For as long as I can remember my number one music player on Linux (or in fact anywhere) has been amarok. Although, I took a little break from it during its shaky transition from 1.4 to 2.x. I came back when things got stable enough and I have not looked back ever since. Well, until recently when rave of a certain fork of Amarok 1.4 called Clementine started to proof too much to ignore. Couple of times I previously tried Clementine I went back to amarok like 5 minutes later. I found it (then) very unstable, and lacked many of amarok features like lyrics fetching etc.  

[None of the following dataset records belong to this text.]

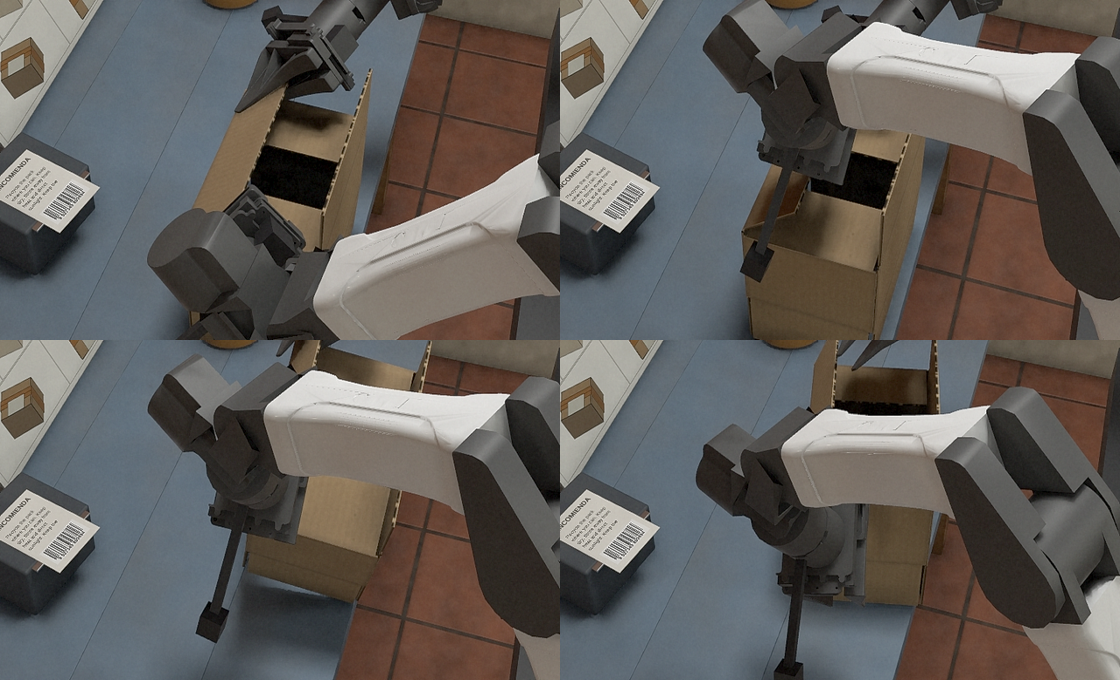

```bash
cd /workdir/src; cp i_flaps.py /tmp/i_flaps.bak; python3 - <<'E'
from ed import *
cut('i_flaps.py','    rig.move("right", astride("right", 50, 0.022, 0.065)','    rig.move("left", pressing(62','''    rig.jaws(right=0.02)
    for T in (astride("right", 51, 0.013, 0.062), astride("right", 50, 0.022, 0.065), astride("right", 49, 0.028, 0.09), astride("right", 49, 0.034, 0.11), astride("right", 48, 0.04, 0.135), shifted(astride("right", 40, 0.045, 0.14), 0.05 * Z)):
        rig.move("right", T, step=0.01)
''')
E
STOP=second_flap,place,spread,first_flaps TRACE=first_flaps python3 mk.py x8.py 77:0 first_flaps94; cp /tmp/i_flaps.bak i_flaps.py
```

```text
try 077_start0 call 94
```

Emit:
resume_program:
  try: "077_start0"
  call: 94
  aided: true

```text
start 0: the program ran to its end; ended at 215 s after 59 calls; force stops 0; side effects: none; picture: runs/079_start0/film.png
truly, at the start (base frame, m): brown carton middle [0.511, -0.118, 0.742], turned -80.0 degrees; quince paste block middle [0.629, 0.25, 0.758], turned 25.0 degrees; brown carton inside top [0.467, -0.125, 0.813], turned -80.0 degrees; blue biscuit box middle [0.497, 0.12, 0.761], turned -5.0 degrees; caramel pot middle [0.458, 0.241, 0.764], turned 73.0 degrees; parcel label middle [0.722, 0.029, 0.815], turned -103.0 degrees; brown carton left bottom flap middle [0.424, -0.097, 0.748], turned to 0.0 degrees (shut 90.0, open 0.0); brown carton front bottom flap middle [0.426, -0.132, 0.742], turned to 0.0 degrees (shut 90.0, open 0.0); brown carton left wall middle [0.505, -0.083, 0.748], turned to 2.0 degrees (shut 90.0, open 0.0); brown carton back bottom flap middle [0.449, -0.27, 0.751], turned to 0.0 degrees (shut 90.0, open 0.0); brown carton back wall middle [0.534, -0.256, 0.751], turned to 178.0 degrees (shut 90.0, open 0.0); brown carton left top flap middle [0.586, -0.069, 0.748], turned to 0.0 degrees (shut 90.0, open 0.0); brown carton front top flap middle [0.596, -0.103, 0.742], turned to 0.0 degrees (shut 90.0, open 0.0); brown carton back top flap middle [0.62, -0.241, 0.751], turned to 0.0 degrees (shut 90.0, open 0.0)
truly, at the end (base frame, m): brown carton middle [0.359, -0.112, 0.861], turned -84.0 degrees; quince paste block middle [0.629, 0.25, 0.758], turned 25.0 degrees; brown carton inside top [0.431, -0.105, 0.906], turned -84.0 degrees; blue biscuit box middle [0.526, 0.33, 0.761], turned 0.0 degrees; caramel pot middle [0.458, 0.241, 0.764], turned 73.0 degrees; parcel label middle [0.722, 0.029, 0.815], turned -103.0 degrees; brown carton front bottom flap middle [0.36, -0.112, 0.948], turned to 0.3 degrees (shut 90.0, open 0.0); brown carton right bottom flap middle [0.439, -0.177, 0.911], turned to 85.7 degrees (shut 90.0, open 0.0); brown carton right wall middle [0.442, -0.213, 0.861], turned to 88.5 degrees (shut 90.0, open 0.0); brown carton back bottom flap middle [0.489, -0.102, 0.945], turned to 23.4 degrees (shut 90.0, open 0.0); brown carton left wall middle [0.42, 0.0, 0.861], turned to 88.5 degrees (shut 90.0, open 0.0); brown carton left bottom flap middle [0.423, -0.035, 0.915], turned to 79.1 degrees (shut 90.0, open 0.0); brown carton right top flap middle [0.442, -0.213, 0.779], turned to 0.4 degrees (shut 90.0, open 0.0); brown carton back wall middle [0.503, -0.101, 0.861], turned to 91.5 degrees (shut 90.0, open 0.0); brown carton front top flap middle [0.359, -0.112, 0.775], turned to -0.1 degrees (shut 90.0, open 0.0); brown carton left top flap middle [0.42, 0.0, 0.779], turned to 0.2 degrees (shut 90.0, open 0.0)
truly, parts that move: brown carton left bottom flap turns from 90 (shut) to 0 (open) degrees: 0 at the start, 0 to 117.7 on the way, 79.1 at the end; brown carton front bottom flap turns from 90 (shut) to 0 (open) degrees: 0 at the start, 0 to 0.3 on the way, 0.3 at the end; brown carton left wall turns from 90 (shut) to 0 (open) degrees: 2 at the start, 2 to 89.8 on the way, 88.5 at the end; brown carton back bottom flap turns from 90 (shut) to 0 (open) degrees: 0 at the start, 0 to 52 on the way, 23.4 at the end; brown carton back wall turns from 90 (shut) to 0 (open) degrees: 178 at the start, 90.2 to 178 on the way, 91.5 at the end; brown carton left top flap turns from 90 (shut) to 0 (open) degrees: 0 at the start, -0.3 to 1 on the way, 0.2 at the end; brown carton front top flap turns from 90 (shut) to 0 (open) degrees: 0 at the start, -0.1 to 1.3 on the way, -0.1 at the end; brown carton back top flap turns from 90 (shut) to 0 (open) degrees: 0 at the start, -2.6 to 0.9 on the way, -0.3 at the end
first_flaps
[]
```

Recently though I have been given Clementine and amarok a fare share of play on my desktop (even though the later is still the star player (pun intended). However it seems all that might change. I was  reading a blog post about the monochomization of the notification area icon of clementine in the latest development build, so I decided to give it a go to see how that would fit in with kde 4.5 systemtray icon which are also monochrome. I did not notice any different in the systemtray icon ( which was still the same ole draining orange icon. sigh) But I got an unexpected surprise inform  some new features. Here are some of the new features and improvements I noticed while using the development branch of Clementine.

Lyrics Support ..

…which by default uses lyric.wikia.com as backend (very configuration in fact from the  settings there are tons of lyrics backends to choose from)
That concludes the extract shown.